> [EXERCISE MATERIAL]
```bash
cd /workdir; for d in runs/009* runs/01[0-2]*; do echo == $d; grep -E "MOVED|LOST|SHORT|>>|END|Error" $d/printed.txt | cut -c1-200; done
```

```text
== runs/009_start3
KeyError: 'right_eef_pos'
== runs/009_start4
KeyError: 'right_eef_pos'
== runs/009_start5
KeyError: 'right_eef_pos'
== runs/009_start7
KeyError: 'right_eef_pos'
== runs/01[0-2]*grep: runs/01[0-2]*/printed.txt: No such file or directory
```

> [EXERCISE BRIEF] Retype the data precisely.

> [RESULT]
```bash
cd /workdir; for d in runs/009* runs/01[0-2]*; do echo == $d; grep -E "MOVED|LOST|SHORT|>>|END|Error" $d/printed.txt | cut -c1-200; done
```

```text
== runs/009_start3
KeyError: 'right_eef_pos'
== runs/009_start4
KeyError: 'right_eef_pos'
== runs/009_start5
KeyError: 'right_eef_pos'
== runs/009_start7
KeyError: 'right_eef_pos'
== runs/01[0-2]*grep: runs/01[0-2]*/printed.txt: No such file or directory
```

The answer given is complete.